Goal: prove problem-solution fit before building.

Check for:

- A specific user segment and problem.
- Frequency, severity, and current workaround.
- Competitive alternatives and why they fail.
- Real customer discovery evidence, not only founder intuition.
- A solution hypothesis that matches the discovered problem, not the original fantasy.

Exit only when:

- The problem is real, specific, and frequent enough.
- The target user and market are named clearly.
- The solution addresses the actual problem revealed by validation.
- There is enough qualitative signal to justify an MVP.

Default outputs:

- Problem hypothesis.
- ICP and discovery questions.
- Competitive landscape.
- Disconfirming-evidence checklist.
- No-build recommendation if validation is too weak.

### 2. MVP Stage

Goal: ship the smallest focused product that creates real usage evidence without compounding AI-generated technical debt.
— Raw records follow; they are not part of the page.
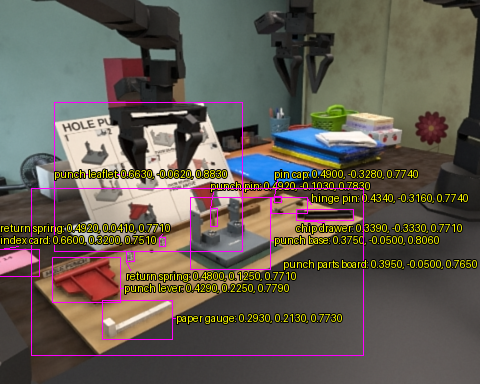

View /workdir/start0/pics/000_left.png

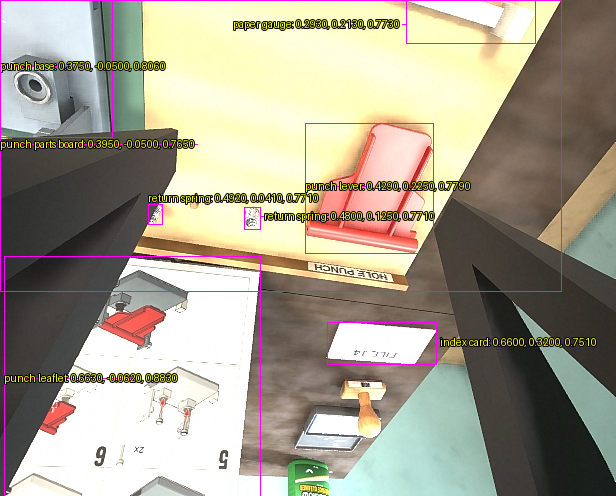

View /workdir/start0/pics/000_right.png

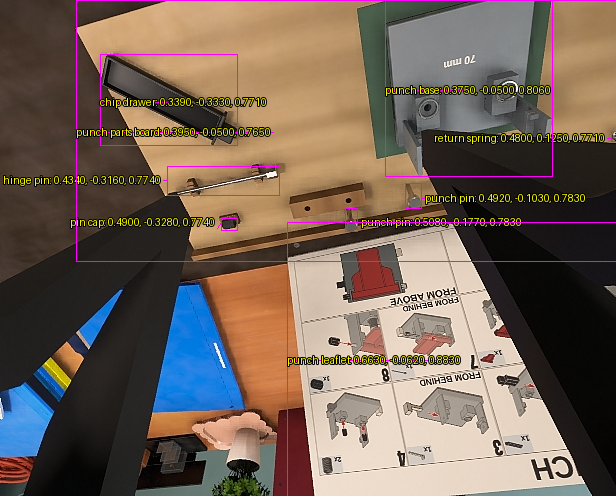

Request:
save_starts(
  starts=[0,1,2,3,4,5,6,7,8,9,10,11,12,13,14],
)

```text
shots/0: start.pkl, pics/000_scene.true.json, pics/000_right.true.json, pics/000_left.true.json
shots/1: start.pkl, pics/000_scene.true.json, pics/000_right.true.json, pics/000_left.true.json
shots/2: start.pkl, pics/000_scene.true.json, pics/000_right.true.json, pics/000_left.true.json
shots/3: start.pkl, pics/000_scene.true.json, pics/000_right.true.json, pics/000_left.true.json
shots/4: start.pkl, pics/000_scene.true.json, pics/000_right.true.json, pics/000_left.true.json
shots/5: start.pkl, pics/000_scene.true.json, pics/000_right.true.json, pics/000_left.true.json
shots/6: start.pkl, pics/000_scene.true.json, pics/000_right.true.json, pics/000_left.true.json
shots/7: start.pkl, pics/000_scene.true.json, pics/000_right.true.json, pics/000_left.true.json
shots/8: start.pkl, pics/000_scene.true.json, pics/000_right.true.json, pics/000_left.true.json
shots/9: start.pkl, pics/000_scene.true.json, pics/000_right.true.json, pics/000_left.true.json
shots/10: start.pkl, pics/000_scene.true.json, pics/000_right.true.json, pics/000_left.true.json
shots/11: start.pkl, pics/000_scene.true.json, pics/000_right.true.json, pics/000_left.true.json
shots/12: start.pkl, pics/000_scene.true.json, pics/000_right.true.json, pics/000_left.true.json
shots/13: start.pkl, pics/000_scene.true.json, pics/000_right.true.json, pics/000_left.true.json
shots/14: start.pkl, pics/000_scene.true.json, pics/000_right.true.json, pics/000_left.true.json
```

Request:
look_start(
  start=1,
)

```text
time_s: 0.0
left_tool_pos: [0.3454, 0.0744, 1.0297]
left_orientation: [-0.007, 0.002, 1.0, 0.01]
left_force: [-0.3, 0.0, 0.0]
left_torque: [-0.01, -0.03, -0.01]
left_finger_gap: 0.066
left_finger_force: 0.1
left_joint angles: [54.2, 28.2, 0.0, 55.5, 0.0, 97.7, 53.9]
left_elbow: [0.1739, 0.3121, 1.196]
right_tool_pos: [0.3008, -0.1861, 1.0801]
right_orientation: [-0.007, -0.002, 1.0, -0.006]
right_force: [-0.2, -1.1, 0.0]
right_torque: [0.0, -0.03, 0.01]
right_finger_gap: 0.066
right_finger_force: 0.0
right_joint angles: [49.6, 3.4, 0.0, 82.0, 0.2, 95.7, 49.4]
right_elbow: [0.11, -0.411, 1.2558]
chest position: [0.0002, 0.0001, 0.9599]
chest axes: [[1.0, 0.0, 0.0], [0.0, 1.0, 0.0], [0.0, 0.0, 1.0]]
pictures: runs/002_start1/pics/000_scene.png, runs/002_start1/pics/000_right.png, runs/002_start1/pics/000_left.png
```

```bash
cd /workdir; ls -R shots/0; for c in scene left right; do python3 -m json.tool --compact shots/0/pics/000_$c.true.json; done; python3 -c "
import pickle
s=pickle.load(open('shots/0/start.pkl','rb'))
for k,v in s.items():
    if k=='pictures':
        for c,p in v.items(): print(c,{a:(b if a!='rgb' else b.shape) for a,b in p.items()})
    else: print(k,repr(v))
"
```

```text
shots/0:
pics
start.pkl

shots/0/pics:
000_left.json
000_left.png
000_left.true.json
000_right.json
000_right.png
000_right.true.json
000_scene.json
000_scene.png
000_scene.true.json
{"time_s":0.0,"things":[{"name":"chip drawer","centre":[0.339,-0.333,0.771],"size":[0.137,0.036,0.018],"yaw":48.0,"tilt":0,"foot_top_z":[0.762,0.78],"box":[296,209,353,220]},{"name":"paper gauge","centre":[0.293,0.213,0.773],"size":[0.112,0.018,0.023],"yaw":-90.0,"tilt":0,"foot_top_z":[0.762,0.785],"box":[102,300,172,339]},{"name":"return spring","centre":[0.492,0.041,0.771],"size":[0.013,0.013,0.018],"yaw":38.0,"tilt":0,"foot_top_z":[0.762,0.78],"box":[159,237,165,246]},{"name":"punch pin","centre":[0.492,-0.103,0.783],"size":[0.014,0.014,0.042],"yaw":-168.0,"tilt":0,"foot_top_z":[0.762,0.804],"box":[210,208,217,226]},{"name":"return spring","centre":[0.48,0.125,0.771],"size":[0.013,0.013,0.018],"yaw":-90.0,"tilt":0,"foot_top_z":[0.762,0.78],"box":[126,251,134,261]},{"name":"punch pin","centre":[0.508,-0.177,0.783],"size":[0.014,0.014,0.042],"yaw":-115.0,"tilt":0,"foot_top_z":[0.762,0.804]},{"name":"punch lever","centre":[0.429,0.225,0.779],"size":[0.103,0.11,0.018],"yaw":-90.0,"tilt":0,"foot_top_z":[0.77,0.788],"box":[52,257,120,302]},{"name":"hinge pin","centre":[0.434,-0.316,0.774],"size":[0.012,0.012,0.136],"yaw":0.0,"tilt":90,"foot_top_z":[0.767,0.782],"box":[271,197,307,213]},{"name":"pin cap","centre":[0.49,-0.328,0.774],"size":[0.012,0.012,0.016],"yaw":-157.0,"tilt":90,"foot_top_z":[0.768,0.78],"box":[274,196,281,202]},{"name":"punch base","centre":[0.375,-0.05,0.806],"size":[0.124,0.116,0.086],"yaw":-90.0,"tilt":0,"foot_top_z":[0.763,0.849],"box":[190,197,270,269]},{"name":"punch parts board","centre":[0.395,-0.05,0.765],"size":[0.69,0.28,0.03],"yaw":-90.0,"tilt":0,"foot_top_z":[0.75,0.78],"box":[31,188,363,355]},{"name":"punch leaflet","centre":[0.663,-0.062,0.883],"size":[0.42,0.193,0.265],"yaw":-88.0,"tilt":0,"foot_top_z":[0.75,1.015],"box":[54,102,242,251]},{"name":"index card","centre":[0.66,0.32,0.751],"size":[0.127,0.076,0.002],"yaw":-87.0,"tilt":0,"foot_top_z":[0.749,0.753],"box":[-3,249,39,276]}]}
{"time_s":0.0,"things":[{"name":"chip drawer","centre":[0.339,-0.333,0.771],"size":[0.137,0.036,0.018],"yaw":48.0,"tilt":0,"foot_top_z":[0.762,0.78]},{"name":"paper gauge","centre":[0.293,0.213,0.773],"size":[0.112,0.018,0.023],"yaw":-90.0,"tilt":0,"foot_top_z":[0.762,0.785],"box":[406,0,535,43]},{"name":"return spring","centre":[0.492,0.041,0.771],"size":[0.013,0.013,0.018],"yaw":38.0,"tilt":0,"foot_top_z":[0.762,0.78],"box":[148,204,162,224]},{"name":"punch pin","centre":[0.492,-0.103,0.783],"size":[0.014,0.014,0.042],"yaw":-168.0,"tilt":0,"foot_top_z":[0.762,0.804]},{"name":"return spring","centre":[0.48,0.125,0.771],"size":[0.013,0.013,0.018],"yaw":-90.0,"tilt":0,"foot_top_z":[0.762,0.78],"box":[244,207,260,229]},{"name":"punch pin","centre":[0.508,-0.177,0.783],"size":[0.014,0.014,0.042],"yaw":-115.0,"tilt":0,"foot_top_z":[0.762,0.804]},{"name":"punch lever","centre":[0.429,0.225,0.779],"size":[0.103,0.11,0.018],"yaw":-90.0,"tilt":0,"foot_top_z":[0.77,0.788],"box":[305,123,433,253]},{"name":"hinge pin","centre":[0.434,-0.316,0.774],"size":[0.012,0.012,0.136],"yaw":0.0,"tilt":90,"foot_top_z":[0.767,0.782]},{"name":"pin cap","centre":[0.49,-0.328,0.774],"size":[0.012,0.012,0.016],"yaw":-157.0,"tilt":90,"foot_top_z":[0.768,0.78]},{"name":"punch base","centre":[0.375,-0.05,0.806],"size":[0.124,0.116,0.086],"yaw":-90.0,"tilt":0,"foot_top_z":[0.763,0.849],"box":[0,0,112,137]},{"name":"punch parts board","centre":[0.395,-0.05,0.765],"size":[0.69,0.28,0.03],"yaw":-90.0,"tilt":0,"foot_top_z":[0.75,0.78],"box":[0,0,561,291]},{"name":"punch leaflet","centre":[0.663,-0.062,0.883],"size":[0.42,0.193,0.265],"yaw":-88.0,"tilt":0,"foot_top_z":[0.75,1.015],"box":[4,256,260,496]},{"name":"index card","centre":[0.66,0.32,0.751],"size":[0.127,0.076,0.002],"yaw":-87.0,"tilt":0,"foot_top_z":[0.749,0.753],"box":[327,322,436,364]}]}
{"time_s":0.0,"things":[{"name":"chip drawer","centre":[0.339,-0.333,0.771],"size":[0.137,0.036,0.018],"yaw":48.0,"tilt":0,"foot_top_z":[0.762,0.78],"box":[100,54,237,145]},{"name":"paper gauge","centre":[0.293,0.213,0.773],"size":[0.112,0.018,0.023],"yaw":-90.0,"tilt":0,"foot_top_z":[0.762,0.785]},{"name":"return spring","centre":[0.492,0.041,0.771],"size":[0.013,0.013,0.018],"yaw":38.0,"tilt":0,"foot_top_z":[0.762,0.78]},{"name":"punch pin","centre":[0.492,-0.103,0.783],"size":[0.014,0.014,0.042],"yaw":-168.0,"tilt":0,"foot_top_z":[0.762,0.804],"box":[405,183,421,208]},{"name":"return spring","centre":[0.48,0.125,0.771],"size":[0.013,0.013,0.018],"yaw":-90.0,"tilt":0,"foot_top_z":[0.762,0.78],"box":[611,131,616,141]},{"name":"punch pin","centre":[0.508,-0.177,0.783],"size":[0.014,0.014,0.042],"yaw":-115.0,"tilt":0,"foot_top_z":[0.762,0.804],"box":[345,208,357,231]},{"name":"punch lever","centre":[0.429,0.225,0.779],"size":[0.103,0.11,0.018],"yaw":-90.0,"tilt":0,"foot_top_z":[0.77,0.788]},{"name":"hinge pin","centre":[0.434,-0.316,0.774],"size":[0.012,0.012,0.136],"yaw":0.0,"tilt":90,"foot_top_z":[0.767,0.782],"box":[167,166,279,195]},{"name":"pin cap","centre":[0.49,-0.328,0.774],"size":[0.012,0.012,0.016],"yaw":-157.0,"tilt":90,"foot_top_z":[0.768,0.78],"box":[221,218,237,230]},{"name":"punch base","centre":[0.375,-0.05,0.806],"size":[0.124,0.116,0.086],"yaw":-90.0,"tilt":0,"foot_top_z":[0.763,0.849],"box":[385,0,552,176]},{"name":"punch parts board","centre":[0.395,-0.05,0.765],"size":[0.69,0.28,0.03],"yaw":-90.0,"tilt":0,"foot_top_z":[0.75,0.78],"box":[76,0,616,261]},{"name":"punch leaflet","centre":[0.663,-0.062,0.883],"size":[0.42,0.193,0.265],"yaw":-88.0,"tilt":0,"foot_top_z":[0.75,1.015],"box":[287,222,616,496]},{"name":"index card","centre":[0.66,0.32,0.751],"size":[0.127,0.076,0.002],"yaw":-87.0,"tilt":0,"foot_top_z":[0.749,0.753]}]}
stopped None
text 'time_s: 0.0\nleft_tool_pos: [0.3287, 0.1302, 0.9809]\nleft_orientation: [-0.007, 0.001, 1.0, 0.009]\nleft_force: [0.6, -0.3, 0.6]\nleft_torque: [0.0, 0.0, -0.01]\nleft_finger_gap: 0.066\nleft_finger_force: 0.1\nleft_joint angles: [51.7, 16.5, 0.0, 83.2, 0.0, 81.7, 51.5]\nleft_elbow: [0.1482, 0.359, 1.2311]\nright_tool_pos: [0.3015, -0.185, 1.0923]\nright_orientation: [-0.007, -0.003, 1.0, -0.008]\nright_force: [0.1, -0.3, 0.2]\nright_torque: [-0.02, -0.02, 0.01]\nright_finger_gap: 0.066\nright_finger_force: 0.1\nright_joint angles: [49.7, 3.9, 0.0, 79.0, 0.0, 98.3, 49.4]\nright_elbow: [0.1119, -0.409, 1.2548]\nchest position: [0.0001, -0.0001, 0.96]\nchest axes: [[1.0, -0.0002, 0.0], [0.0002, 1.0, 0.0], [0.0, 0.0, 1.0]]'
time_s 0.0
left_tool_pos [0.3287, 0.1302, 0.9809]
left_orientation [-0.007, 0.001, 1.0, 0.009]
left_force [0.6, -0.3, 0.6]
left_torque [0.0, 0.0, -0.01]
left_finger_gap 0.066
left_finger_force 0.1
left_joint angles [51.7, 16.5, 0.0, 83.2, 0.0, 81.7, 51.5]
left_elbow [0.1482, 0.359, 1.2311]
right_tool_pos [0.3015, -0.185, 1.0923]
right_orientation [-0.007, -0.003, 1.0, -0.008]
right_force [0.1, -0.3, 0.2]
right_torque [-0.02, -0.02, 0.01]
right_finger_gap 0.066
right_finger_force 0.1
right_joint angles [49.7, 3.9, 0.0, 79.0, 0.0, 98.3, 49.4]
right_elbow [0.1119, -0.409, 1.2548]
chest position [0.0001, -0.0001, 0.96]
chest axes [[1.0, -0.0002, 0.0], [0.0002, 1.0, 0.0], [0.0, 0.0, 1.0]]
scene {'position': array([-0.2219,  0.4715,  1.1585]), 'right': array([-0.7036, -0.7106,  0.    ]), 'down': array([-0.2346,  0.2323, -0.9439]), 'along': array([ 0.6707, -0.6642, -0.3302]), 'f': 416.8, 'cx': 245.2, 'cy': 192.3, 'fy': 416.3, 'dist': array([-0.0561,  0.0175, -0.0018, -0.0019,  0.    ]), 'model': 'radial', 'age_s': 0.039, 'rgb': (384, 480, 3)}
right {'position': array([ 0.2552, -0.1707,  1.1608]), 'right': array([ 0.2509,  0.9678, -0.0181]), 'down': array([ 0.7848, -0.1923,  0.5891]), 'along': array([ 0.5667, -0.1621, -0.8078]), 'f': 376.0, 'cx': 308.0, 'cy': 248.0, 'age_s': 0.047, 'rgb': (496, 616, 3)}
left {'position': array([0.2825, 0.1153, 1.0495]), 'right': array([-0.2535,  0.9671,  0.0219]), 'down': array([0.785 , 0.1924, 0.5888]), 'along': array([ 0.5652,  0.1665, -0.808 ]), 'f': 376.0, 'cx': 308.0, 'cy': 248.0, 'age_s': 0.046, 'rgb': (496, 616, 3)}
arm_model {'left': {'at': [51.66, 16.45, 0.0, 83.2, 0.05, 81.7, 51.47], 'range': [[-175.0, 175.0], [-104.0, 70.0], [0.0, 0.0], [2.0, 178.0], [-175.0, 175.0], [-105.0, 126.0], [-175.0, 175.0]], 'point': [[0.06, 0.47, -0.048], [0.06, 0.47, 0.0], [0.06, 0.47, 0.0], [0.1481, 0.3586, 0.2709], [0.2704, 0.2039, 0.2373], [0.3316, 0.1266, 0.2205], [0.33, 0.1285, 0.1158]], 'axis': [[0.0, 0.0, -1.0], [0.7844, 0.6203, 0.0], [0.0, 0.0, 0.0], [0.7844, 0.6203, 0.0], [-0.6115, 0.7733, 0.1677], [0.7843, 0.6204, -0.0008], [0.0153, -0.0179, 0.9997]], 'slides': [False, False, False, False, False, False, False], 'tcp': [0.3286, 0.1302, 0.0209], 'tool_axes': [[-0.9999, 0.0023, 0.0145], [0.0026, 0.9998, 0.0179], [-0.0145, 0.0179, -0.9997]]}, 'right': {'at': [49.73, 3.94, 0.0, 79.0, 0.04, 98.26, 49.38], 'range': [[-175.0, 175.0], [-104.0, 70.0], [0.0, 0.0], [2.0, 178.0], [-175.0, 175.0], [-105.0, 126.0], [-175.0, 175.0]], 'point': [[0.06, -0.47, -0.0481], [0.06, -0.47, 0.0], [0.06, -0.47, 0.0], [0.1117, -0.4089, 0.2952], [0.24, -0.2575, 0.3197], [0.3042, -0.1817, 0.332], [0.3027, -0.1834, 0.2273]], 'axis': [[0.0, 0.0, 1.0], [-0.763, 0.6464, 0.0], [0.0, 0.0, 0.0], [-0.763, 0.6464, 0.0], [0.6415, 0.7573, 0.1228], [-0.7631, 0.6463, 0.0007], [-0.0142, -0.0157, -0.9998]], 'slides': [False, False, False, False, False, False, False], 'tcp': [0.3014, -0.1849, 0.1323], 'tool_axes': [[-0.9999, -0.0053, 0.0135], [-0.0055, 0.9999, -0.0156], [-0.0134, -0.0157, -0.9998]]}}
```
Before implementation, require:

- MVP scope document.
- Architecture constraints and non-goals.
- Critical user journey.
- Data/security assumptions.
- Test strategy and rollback path.

Exit only when there is genuine product-market-fit evidence, such as retention, revenue, referral, or repeated usage from a specific group. Early launch spikes, friends, press, investor intros, and novelty do not count by themselves.

Guardrails:

- Reject zero-friction scope creep. Add only what tests the core value proposition.
- Do a first-pass security review before real users or real data touch the system.
- Document technical debt intentionally with owner, risk, and payoff trigger.
- Prefer narrow vertical slices over broad feature inventory.

### 3. Launch Stage

Goal: turn early traction into a repeatable business and remove founder bottlenecks.

Check for:

- Repeatable acquisition channels with measurable CAC, LTV, and payback assumptions.
- Production readiness: reliability, observability, security, compliance, and support.
- Operational tasks the founder still personally remembers, formats, routes, or approves.
- Technical debt that starts to break under production workload.

Default outputs:

- Launch readiness audit.
- Technical debt and test-coverage plan.
- Founder bottleneck inventory.
- Agentic workflow candidates for support, triage, reporting, sprint planning, and customer feedback.

### 4. Scale Stage

Goal: make growth, operations, and technical systems auditable, transferable, and enterprise-ready.

Check for:

- Documented institutional knowledge that no longer lives only in the founder's head.
- Mature GTM motion beyond founder-led selling.
- Support playbooks, SLAs, incident response, monitoring, and customer-facing docs.
- Compliance, finance, legal, hiring, and procurement workflows.
- A defensible moat from product depth, integrations, data, and workflows.

Default outputs:

- Scale operating-system map.
- Enterprise-readiness checklist.
- GTM function plan.
- Delegation matrix: founder-only, human-owned, agent-assisted, fully automated.

## Planning Template

Use this for non-trivial founder work:

```text
STAGE: Idea | MVP | Launch | Scale
GOAL: one sentence
CURRENT EVIDENCE: verified signals only
ASSUMPTIONS: explicit unknowns
FAILURE MODES: premature build, false PMF, scope creep, debt, security, founder bottleneck
NEXT TEST: smallest evidence-producing action
OUTPUT: doc, prototype, report, workflow, code change, or dashboard
VERIFICATION: customer evidence, metric, test, review, smoke check, or security check
ROLLBACK: how to undo or stop the experiment
```

## Anti-Patterns

- Building before the problem is validated.
- Treating an attractive prototype as product-market fit.
- Adding features because Codex can build them quickly.
- Shipping AI-generated code without scope, architecture, tests, or security review.
- Letting founder-only context stay undocumented.
- Automating decisions that still require founder judgment or customer empathy.

## Handoff Shape

End with:

- Stage classification and confidence.
- What evidence exists and what is still assumed.
- The next smallest test or build slice.
- Risks and explicit stop conditions.
- Verification performed or still needed.